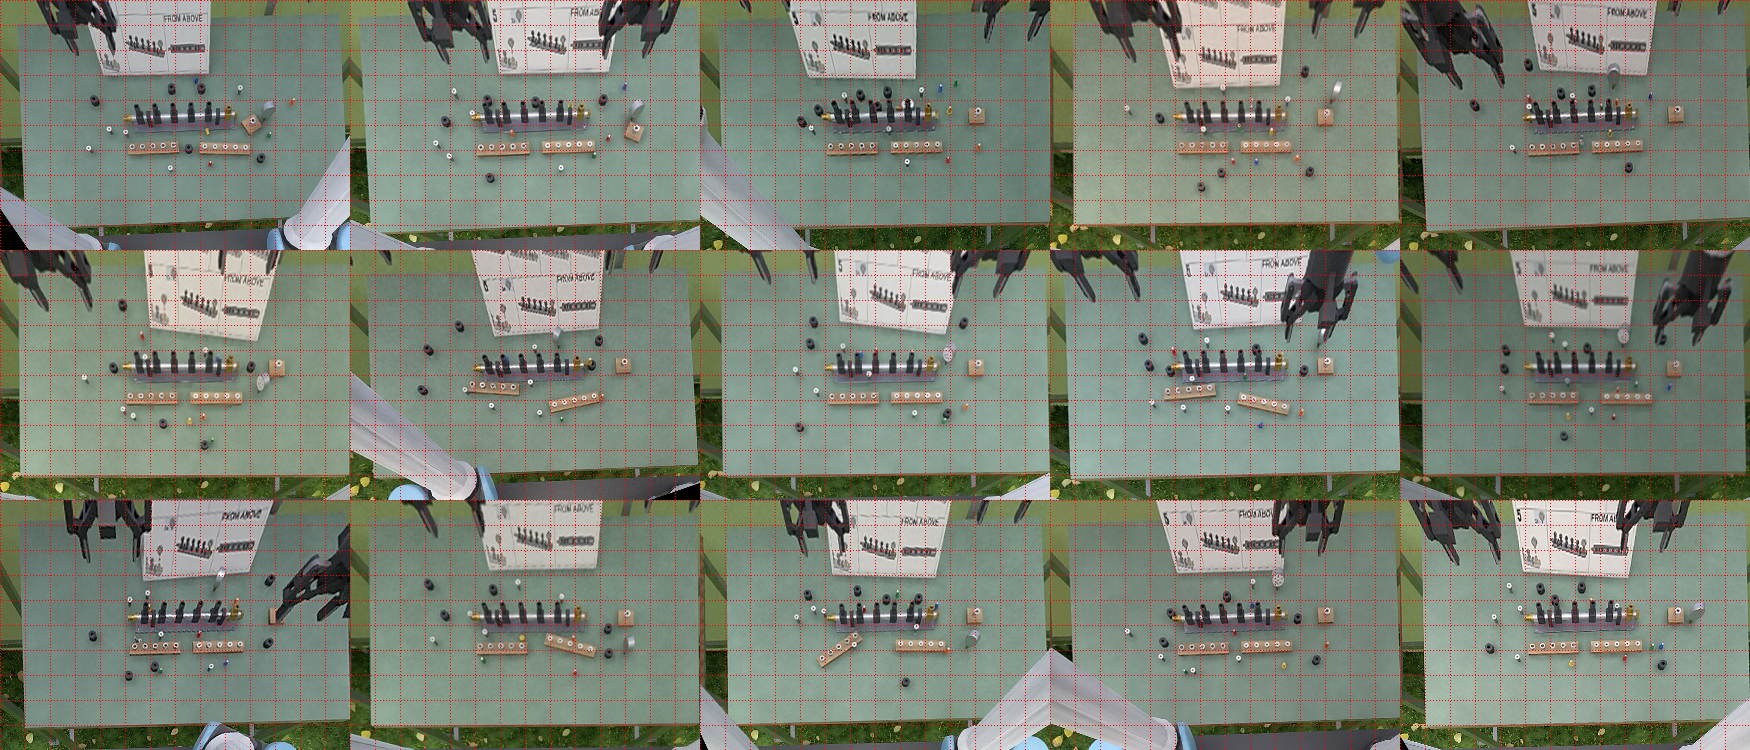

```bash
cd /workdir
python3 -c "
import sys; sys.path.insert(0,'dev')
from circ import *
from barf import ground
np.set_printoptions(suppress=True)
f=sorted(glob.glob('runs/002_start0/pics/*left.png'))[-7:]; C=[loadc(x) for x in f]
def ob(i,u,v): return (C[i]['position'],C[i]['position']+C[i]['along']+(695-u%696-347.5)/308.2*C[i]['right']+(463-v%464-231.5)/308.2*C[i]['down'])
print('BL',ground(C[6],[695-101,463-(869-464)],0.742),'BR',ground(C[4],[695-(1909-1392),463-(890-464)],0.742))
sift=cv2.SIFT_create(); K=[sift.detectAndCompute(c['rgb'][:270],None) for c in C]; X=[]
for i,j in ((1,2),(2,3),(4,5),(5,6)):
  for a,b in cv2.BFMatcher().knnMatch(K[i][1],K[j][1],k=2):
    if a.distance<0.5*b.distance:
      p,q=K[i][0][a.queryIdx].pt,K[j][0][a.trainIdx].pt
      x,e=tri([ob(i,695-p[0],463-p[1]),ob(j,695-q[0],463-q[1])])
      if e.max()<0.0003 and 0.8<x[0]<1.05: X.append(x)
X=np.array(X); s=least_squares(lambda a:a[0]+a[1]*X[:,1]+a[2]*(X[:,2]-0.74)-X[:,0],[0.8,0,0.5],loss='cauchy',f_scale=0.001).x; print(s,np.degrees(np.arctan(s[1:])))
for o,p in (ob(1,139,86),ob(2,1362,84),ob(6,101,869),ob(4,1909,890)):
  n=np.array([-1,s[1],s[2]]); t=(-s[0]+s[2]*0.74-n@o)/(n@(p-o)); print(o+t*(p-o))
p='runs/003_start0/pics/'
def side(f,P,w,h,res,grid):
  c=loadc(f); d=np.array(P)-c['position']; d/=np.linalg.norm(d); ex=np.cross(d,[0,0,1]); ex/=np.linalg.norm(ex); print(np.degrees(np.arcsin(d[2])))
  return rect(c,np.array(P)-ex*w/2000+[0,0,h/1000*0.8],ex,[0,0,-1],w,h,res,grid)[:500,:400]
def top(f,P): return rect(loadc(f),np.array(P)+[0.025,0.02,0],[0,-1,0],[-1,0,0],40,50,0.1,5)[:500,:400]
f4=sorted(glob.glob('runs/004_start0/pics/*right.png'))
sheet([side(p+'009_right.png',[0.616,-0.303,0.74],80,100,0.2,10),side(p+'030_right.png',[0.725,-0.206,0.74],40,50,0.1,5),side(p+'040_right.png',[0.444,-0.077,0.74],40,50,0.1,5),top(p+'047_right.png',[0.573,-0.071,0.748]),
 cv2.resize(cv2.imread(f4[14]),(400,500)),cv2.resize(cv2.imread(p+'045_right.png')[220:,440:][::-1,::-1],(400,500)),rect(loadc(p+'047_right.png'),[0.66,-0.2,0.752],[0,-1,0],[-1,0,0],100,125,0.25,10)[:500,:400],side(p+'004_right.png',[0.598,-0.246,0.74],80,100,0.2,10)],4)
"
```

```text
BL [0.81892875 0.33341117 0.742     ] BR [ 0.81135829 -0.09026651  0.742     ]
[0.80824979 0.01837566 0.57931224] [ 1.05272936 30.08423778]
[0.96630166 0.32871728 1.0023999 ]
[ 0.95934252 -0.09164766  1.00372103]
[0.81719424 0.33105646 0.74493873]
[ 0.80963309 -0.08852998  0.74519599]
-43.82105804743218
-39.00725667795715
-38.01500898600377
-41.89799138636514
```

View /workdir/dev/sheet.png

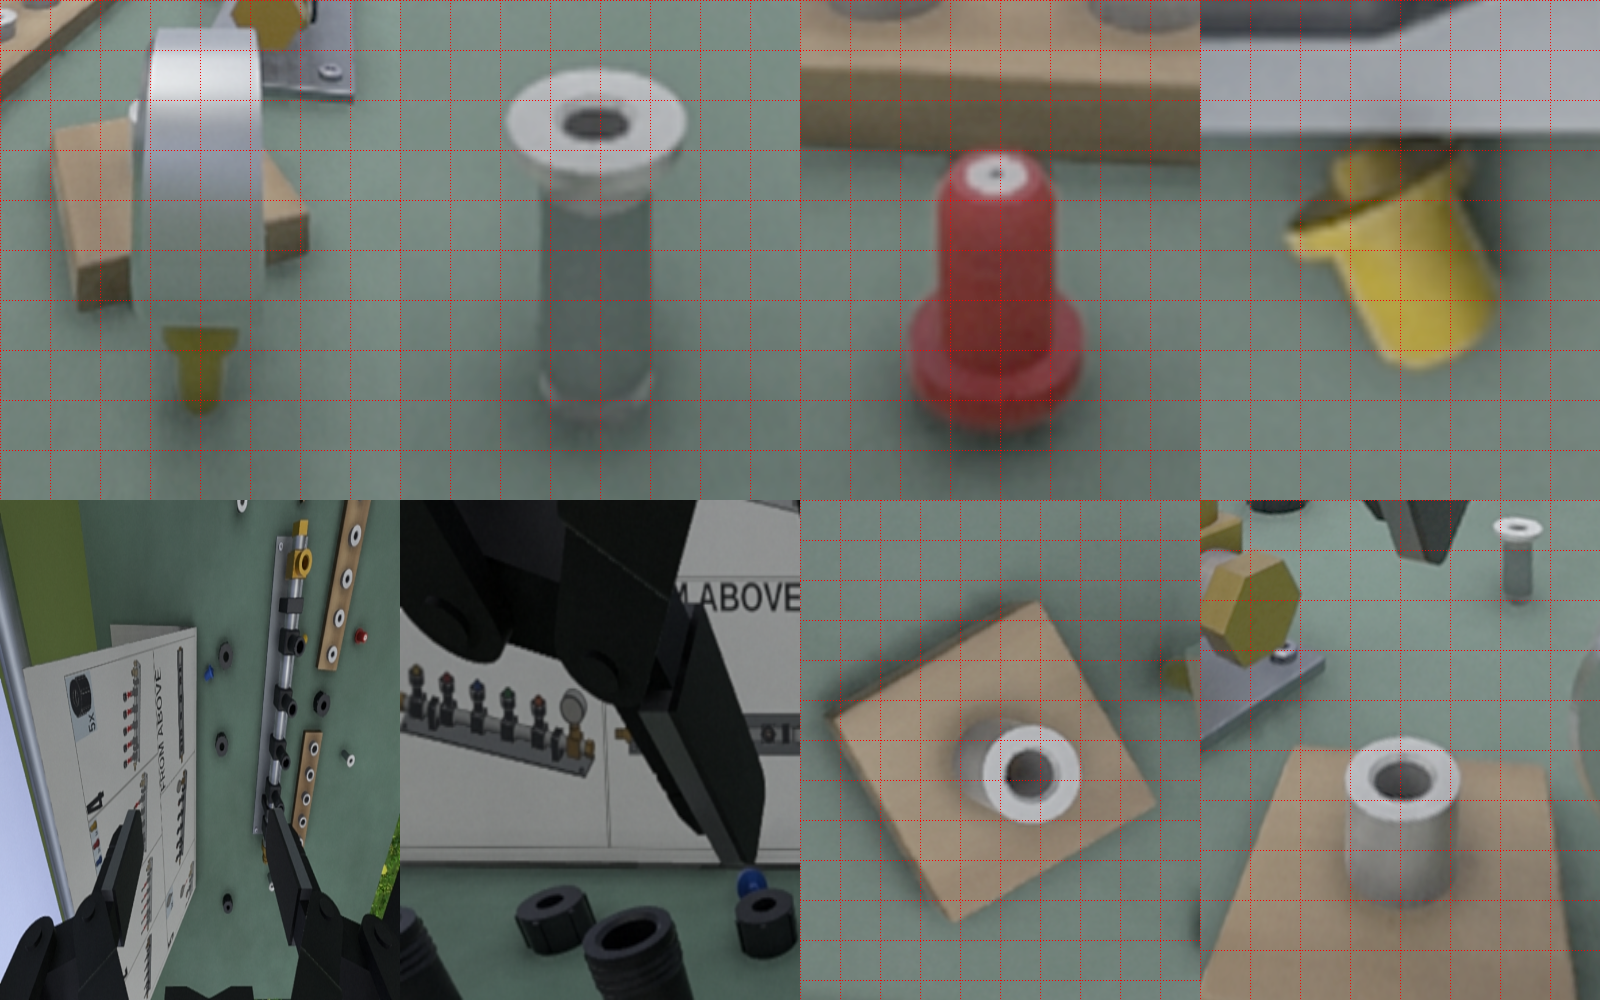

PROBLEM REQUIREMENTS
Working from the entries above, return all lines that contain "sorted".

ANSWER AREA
f=sorted(glob.glob('runs/002_start0/pics/*left.png'))[-7:]; C=[loadc(x) for x in f]
f4=sorted(glob.glob('runs/004_start0/pics/*right.png'))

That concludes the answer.